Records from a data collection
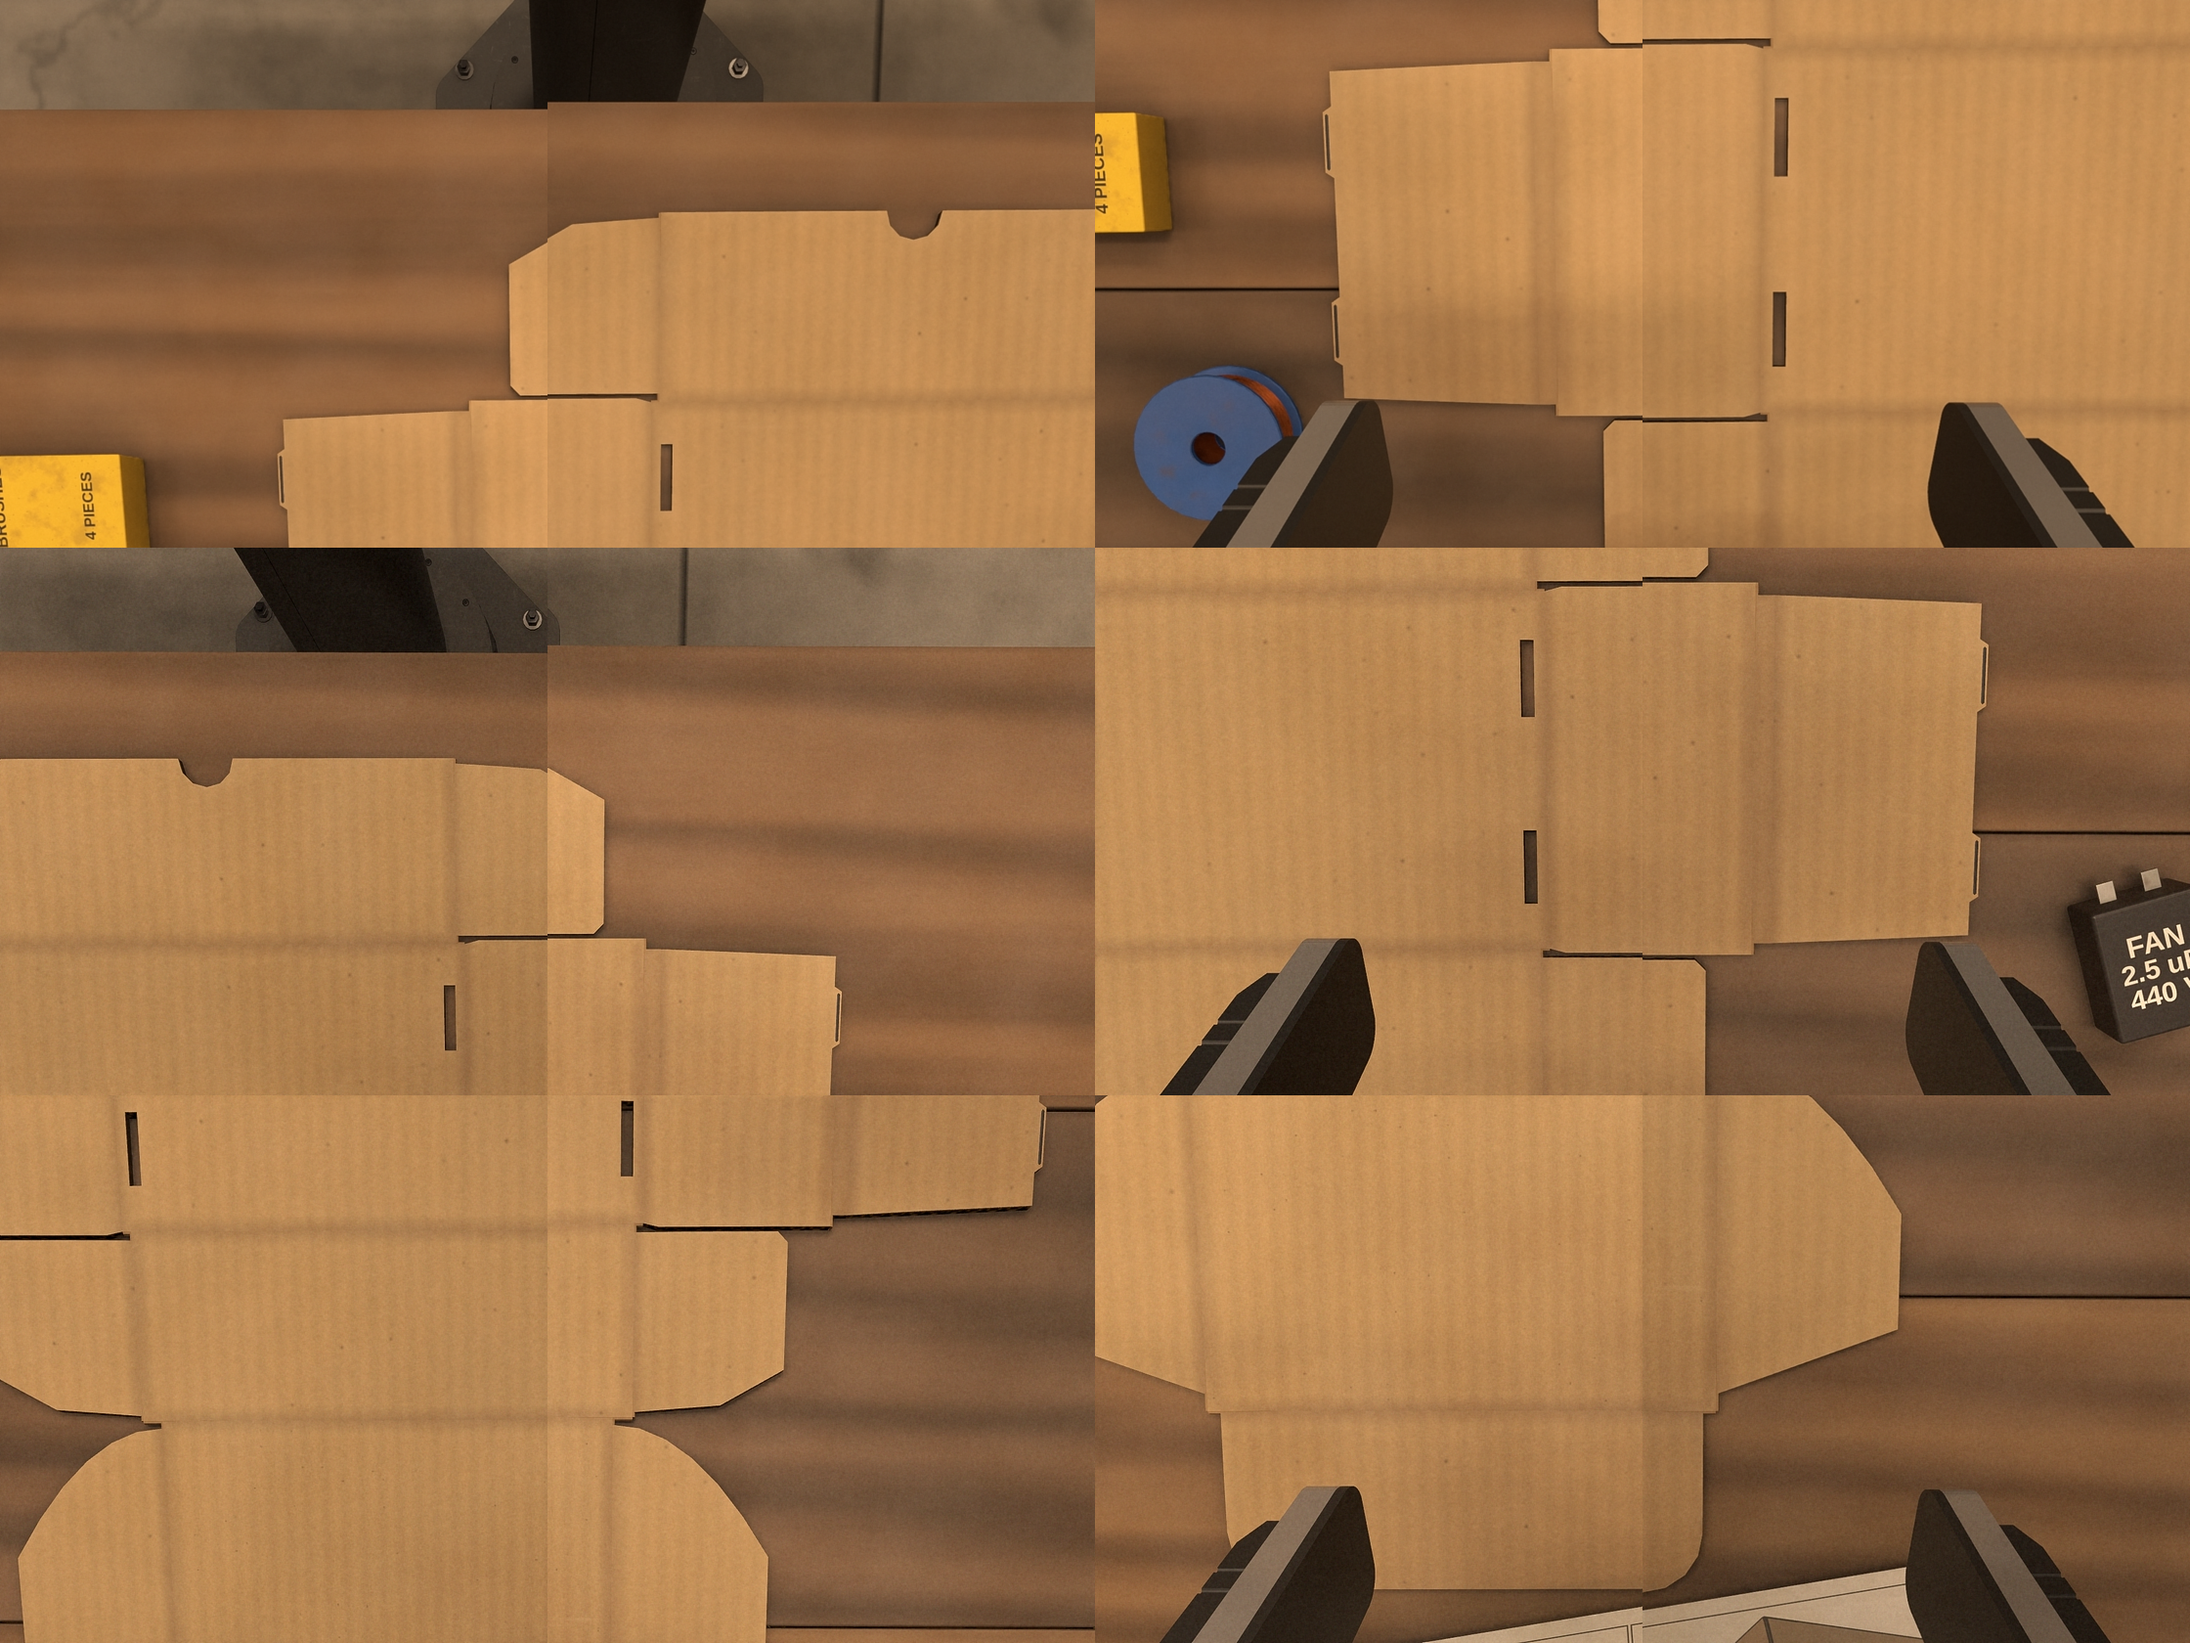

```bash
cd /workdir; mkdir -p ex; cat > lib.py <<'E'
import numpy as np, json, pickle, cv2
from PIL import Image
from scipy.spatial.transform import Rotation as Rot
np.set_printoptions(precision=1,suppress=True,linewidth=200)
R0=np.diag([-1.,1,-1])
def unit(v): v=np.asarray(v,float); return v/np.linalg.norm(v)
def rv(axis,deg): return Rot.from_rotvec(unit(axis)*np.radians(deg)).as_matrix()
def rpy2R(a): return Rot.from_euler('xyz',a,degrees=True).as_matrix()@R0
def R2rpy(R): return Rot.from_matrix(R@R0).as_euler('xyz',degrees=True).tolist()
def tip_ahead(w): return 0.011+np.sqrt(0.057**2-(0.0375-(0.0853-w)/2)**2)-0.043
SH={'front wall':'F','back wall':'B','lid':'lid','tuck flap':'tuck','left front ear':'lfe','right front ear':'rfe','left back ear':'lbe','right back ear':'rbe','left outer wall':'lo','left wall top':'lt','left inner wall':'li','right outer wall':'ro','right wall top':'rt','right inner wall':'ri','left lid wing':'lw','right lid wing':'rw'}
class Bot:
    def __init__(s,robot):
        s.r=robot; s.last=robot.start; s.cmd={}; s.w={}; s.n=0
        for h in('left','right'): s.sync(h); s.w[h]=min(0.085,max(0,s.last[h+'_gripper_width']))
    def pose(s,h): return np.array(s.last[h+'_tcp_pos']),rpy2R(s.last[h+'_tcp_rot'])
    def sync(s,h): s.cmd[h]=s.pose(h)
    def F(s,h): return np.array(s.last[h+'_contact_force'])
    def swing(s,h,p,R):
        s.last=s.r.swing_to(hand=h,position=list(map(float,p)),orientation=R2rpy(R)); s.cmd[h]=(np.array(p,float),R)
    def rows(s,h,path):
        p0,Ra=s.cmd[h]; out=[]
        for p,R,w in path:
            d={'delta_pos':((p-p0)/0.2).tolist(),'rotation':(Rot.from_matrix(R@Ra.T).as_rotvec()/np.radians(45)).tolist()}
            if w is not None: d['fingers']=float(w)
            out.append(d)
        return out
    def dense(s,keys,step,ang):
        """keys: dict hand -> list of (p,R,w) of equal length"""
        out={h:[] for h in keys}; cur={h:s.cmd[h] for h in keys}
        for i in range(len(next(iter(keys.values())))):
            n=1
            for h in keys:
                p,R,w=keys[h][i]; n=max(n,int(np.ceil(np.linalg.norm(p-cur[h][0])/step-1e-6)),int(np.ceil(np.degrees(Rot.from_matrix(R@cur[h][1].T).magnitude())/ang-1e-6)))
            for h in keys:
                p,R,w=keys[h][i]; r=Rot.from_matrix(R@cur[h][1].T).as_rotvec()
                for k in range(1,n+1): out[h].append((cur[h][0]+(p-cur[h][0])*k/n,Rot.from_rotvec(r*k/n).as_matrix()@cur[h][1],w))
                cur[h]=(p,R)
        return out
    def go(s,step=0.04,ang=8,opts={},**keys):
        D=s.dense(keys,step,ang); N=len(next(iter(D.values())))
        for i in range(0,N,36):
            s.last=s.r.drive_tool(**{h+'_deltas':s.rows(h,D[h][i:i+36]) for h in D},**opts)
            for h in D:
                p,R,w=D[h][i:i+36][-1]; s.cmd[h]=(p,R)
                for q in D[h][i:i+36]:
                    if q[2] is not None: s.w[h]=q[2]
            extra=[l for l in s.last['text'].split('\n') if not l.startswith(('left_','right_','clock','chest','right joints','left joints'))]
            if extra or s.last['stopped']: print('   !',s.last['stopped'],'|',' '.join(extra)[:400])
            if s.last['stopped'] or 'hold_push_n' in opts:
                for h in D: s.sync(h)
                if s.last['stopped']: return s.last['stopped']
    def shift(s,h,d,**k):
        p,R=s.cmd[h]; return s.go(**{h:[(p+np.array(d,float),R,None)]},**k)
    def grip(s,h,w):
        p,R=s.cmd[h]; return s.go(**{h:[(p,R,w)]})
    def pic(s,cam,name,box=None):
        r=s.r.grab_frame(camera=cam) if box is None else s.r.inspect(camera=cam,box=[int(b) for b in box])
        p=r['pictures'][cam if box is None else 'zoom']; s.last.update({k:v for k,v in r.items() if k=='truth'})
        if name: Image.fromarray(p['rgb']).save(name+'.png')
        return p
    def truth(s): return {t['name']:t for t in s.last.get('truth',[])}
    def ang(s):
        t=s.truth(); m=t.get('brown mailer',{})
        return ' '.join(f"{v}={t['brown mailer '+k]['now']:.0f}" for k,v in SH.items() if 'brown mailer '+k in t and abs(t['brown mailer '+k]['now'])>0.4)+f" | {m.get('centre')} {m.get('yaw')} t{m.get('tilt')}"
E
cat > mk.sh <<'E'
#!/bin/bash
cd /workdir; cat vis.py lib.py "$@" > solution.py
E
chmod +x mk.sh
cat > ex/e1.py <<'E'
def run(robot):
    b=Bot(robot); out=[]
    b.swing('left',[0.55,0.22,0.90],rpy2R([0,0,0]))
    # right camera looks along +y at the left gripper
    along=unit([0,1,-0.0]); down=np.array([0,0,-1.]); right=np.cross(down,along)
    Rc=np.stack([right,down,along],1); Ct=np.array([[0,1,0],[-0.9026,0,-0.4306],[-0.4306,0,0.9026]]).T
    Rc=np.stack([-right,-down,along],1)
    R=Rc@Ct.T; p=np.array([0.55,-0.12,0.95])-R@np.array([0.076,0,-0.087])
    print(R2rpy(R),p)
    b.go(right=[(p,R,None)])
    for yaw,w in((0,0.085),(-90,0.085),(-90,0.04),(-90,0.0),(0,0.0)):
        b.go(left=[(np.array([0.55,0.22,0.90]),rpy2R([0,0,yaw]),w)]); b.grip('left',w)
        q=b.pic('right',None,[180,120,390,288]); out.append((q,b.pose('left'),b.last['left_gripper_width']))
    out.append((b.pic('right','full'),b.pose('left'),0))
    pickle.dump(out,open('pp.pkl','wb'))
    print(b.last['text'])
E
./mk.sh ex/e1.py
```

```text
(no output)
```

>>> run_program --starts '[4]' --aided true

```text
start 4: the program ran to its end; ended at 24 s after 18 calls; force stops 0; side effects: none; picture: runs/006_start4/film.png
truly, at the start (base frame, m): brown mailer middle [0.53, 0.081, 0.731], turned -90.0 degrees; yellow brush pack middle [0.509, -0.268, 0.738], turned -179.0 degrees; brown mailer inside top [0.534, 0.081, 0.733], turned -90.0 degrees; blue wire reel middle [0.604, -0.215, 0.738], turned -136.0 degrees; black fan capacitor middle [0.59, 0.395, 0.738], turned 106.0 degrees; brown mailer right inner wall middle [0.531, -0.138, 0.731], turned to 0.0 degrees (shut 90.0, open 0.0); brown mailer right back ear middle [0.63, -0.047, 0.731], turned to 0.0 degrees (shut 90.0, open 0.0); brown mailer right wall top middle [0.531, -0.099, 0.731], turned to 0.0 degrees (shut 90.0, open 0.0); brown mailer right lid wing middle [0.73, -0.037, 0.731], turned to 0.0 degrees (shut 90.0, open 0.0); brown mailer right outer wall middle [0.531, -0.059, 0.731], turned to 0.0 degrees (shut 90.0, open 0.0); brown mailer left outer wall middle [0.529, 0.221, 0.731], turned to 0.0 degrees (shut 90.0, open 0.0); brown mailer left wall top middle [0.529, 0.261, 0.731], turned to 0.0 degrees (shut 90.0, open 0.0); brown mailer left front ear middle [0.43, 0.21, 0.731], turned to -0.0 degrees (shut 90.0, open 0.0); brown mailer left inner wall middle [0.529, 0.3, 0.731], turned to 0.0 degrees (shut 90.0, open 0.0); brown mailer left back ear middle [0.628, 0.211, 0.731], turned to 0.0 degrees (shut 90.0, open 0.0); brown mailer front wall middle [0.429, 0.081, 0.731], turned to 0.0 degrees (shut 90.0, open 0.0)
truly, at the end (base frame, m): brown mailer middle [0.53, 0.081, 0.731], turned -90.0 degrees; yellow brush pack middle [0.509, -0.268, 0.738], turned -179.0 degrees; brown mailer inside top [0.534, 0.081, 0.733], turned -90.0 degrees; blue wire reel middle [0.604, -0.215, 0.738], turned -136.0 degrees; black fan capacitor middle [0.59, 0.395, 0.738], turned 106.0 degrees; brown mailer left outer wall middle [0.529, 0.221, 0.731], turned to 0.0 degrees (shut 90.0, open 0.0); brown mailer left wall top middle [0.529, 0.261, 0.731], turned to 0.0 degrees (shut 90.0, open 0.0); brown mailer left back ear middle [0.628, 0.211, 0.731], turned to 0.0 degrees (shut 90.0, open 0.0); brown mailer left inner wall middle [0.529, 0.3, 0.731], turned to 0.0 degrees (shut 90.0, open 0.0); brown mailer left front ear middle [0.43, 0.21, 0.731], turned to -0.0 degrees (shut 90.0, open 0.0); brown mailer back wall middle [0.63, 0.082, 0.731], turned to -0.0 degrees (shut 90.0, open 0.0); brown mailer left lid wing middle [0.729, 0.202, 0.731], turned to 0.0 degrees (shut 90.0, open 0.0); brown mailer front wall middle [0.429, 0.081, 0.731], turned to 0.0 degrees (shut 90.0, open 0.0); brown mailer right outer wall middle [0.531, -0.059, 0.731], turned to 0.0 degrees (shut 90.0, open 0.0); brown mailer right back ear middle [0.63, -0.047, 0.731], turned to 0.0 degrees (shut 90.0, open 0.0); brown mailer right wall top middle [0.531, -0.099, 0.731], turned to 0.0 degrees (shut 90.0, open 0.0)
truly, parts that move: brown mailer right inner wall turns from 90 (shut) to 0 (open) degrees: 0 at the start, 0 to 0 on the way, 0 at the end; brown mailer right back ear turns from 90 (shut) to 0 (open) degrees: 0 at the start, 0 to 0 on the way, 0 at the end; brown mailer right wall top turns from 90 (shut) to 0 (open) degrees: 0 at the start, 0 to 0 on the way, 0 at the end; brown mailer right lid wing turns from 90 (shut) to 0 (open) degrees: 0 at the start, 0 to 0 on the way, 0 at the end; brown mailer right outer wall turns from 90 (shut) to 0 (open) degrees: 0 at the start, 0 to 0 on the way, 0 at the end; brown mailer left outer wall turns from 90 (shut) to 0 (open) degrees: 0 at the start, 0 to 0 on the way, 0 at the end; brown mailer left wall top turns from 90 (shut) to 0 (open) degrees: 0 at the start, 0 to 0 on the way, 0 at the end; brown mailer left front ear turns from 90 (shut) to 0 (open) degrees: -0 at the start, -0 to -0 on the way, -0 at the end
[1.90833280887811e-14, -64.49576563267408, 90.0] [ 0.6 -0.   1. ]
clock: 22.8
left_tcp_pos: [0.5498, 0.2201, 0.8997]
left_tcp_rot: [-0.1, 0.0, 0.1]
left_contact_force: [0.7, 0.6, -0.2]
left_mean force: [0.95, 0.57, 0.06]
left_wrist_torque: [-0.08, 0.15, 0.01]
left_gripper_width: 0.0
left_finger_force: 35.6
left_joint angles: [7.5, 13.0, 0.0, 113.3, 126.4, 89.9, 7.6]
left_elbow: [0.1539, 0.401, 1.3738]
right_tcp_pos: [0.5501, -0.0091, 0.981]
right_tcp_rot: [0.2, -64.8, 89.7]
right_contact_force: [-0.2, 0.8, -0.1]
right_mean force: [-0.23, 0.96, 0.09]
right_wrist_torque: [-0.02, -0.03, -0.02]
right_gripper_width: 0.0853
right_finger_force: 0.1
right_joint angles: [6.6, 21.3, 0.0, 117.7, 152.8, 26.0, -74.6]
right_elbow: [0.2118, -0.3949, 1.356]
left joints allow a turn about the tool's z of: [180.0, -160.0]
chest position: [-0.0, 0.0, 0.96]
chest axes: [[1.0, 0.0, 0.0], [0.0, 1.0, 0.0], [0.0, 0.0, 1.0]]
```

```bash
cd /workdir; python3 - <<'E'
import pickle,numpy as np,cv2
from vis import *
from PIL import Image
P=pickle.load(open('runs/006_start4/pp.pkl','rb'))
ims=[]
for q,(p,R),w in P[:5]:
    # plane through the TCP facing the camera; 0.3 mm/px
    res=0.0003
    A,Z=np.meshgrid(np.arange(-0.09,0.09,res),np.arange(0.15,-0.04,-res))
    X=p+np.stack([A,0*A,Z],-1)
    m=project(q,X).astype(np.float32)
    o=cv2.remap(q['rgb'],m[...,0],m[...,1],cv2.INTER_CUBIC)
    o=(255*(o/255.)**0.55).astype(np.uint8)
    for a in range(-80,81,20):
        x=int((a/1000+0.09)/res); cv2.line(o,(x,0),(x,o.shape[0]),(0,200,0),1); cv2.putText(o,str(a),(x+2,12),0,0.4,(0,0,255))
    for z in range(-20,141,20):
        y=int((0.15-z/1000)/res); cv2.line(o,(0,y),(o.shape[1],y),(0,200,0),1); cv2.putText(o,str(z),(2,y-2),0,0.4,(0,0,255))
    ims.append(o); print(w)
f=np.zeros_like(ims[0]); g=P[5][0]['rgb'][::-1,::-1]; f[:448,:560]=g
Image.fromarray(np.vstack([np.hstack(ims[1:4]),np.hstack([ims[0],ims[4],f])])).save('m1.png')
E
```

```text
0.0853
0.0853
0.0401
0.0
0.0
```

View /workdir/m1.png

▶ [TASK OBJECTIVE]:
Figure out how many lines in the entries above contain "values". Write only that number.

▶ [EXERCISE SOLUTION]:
2